The Lion at bay tk-2
Page 22
‘No worse,’ she declared and then bent and sniffed. ‘Still smells like a privy hole, mark you.’
The figure on the bed chuckled weakly and Hal stepped to where he could see him, dark hair wild and ruffled, lopsided face pale as poor hope and a stain still leaking into the clean wrappings Isabel had only just bound him with.
‘After three days,’ said Ill-Made weakly, ‘twa things stink — fish and an unwanted guest.’
Hal said nothing. Ill-Made had been hit three days ago by a crossbow bolt, a half-spent ricochet, the shaft shattered and the head ragged, which was why he had not died at once. Digging it out of his armpit had cost him more blood than he could afford, all the same and Hal knew, with sick certainty, that he would go to join the four others who had died in the seven days of siege.
There were at least a dozen less of the besieging hundreds who surrounded the tower, most of them casualties of the first day, storming up the stair to where the six foot gap had to be spanned to a lip at the foot of the oak door.
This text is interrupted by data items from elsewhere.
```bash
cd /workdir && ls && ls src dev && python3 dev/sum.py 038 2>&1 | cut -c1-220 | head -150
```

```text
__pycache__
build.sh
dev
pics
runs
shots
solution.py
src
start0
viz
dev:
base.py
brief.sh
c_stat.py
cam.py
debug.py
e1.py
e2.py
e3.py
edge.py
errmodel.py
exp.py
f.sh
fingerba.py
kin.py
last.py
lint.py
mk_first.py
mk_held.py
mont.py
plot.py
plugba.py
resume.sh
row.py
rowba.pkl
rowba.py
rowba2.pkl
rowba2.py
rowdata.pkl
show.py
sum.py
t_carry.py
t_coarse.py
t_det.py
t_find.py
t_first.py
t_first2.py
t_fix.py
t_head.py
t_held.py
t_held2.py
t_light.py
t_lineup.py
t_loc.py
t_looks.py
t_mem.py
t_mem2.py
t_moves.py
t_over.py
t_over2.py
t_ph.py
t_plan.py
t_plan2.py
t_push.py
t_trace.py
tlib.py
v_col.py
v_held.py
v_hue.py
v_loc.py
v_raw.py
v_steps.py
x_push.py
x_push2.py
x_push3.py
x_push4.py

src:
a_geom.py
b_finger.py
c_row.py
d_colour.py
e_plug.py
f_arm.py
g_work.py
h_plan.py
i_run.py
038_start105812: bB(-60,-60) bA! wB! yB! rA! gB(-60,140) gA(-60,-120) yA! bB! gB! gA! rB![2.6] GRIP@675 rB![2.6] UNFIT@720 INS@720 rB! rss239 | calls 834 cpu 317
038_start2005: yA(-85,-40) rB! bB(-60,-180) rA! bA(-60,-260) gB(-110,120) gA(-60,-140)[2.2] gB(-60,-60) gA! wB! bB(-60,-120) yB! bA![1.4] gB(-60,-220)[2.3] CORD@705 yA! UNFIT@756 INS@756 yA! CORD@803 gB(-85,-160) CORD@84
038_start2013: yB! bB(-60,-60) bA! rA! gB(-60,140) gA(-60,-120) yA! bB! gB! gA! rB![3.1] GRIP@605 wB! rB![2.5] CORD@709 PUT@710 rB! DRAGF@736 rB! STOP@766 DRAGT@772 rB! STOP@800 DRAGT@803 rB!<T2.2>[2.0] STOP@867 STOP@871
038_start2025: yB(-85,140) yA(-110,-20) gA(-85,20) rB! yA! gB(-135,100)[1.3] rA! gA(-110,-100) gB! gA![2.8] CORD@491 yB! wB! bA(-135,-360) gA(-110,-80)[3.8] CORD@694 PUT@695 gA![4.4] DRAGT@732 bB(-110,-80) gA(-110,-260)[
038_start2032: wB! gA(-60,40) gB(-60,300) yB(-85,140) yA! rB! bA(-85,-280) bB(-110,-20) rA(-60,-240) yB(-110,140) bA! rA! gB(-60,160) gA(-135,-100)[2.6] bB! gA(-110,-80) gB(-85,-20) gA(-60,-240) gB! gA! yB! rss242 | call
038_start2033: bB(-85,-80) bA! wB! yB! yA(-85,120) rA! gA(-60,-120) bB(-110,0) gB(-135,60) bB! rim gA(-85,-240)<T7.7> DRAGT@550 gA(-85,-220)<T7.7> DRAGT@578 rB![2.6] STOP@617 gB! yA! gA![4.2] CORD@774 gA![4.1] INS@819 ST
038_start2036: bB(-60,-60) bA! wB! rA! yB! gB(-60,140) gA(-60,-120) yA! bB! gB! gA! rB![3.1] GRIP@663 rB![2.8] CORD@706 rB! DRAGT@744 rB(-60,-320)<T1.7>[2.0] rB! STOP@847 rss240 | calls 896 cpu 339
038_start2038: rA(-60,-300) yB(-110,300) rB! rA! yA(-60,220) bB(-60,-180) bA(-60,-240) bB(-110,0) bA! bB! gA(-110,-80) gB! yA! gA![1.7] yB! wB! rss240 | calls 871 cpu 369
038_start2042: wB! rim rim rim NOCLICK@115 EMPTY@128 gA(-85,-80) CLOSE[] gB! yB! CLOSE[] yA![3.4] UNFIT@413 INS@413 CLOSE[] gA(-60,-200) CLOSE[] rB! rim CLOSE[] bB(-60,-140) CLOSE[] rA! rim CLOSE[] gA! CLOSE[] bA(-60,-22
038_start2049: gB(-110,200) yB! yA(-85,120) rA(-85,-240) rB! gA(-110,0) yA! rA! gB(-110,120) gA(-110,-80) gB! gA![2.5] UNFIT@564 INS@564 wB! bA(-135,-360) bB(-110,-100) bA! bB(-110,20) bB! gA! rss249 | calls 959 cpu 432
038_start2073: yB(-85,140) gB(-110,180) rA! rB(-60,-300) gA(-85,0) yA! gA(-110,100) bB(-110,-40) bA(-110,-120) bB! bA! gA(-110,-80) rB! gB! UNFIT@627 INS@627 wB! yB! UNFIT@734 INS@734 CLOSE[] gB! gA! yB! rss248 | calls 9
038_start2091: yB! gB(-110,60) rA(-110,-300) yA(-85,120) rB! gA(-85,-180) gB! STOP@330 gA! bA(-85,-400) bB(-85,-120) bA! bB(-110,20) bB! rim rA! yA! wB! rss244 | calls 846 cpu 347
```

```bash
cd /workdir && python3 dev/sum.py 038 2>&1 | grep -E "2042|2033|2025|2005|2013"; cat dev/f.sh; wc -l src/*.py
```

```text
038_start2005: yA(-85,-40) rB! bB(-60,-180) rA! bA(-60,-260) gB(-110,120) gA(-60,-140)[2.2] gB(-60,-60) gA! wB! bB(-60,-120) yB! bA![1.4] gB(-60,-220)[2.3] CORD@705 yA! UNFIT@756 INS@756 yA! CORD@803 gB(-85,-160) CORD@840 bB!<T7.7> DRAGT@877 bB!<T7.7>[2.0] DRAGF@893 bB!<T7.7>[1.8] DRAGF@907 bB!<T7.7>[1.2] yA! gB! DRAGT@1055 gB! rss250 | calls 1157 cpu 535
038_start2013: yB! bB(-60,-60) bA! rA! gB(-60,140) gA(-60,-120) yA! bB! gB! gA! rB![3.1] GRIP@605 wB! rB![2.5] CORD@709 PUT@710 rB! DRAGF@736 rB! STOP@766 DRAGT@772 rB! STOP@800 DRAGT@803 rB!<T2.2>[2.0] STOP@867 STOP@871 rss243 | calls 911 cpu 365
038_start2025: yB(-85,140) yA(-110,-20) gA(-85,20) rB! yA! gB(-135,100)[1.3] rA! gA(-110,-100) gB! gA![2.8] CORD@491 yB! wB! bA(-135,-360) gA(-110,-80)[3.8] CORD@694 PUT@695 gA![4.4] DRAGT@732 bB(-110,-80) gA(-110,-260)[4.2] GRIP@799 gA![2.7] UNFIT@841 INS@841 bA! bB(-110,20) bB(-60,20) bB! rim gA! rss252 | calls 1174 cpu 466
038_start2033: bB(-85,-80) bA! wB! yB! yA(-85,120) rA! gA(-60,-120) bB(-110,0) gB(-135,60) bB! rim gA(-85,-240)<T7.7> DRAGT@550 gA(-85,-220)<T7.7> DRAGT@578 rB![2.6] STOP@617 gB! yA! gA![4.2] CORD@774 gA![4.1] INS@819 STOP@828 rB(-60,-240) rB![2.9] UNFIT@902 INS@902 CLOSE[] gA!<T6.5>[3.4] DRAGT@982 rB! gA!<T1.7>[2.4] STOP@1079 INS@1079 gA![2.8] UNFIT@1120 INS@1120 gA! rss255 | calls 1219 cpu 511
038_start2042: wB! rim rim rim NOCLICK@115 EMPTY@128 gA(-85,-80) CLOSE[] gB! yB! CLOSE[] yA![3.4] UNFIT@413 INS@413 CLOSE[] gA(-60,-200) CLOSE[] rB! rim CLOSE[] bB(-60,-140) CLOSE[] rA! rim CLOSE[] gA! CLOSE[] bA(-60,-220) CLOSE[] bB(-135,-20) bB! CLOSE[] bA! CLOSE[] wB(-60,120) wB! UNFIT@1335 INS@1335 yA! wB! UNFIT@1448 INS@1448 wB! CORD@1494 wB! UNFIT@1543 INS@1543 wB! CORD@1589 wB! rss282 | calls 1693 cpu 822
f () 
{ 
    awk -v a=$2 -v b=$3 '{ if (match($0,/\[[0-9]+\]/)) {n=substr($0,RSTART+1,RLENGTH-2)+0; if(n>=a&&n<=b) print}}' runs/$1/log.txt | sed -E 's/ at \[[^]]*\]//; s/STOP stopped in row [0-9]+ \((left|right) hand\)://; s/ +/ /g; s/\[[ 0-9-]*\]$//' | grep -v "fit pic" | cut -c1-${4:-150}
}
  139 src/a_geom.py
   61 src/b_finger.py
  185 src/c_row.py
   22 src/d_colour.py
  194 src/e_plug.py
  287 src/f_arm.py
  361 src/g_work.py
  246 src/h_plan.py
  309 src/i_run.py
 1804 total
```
Splintering that door with axe and fire had cost them most of the dozen and others were picked off by Sim and Dog Boy from the roof, until the springald had appeared and the besiegers had drawn back.
It had taken most of a day to assemble the confection of sticks and metal — but after that it had started plunking great, long, fat-headed bolts at the ruined doorway entrance, hoping to smash the grilled yett beyond. Scabbed stonework showed they had not hit it yet, but the tireless whirr and bang of it, the creakingly painful reloading, grated on everyone.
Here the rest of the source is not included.